Было ужасно то, что он там увидел и что сразу почувствовал. Глубокие свежие воронки, бугры тел среди стреляных гильз, возле брустверов. Расчет ближнего к нему орудия Чубарикова лежал в неестественных, придавленных позах: меловые лица, чудилось – с наклеенной чернотой щетины уткнуты в землю, растопыренные грязные пальцы, ноги поджаты под животы, плечи съежены – словно так хотели сохранить последнее тепло жизни… От этих скрюченных тел, от этих застывших лиц исходил холодный запах смерти.
Но здесь были, еще и живые – под бруствером орудия копошились двое.
Медленно поднималось от земли окровавленное широкоскулое лицо наводчика Касымова с почти белыми незрячими глазами, одна рука в судороге цеплялась черными ногтями за колесо. По-видимому, Касымов пытался встать, подтянуть к орудию свое тело и не мог. Но, выгибая грудь, он вновь хватался за колесо, приподымаясь, бессвязно выкрикивал:
– Уйди, сестра, уйди! Стрелять надо… Зачем меня хоронишь? Молодой я! Уйди… Живой я ещё… Жить буду! Уйди, мне стрелять надо!
Рядом с Касымовым лежала под бруствером Зоя и, удерживая его плечом, накладывала чистый бинт прямо на гимнастерку, промокшую на животе красными пятнами.
– Зоя! – крикнул Кузнецов батарейной медсестре, – где Чубариков? Давлатян?
Услышав крик Кузнецова, она быстро вскинула глаза, полные зова о помощи, зашевелила потерявшими жизнь губами, но Кузнецов не расслышал ни звука.
Он слышал над головой оглушающе-близкие выхлопы танковых моторов и, там, впереди, перед орудием, распарывал воздух такой пронзительный треск пулеметных очередей, будто стреляли с расстояния пяти шагов из-за бруствера. И только он один осознавал, что эти звуки были звуками приближающейся ужасной гибели.
– Зоя, Зоя! Сюда, сюда! Заряжай! Я – к панораме, ты – заряжай! Прошу тебя! Зоя…
Он осмотрел, поспешно ощупал панораму, заранее боясь найти на ней следы повреждения и, то – что она была цела, нигде не задета осколками, заставило его бешено заторопиться. Его руки задрожали от нетерпения, кружилось в его голове, когда он, как пьяный, встал и шагнул к орудию:
«Стрелять, стрелять! Я могу стрелять! В эту степь, в этот дым, по этим танкам…».
Он так вожделенно, так жадно припал к прицелу и так впился пальцами в маховики поворотного и подъемного механизма, что слился с поползшим в хаос дыма стволом орудия, которое по-живому послушно было ему и по-живому послушно и родственно понимало его.
Валики прицела были жирно-скользкими, влажно прилип к надбровью наглазник панорамы, скользили в руках маховики механизмов – на всем была разбрызгана чья-то кровь, но Кузнецов лишь мельком подумал об этом – черные ниточки перекрестия сдвинулись вверх, вниз, вбок.

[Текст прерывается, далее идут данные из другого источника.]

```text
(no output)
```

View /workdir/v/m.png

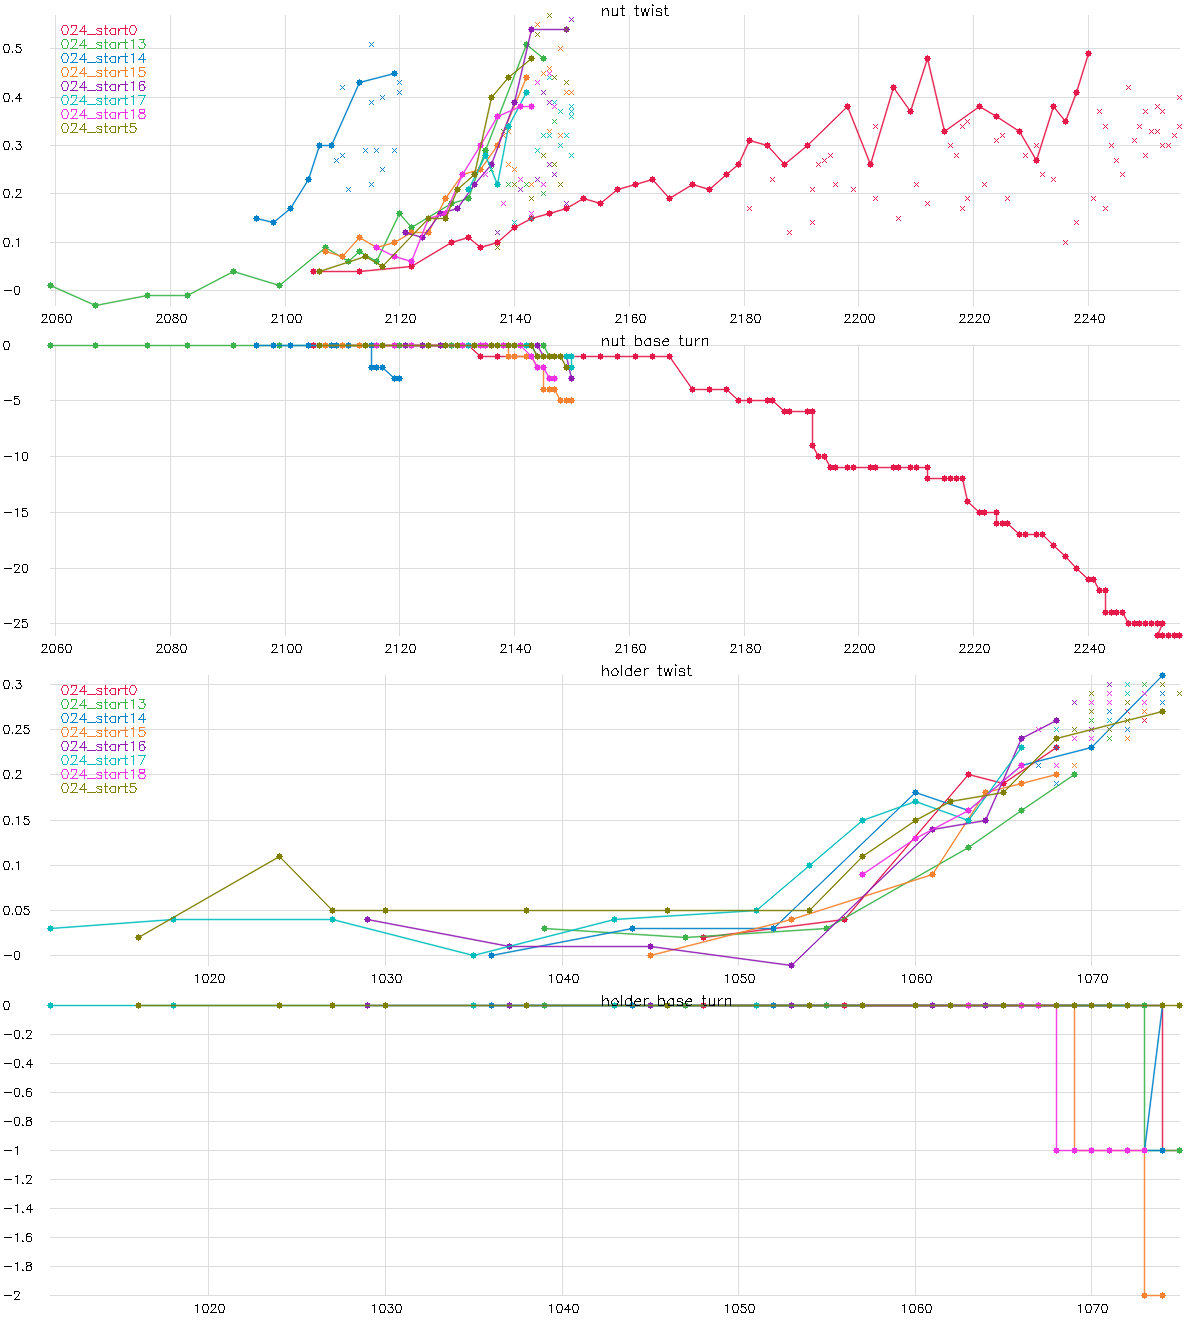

И, в резкой яркости прицела он поймал вращающуюся гусеницу, такую неправдоподобно огромную, с плотно прилипающим и сейчас же отлетающим чернозёмом на ребрах траков, такую отчетливо близкую, такую беспощадно-неуклонную, что, казалось, затемнив все, она наползла уже на самый прицел, задевала, корябала зрачок. Горячий пот застилал глаза – и гусеница стала дрожать в прицеле, как в тумане.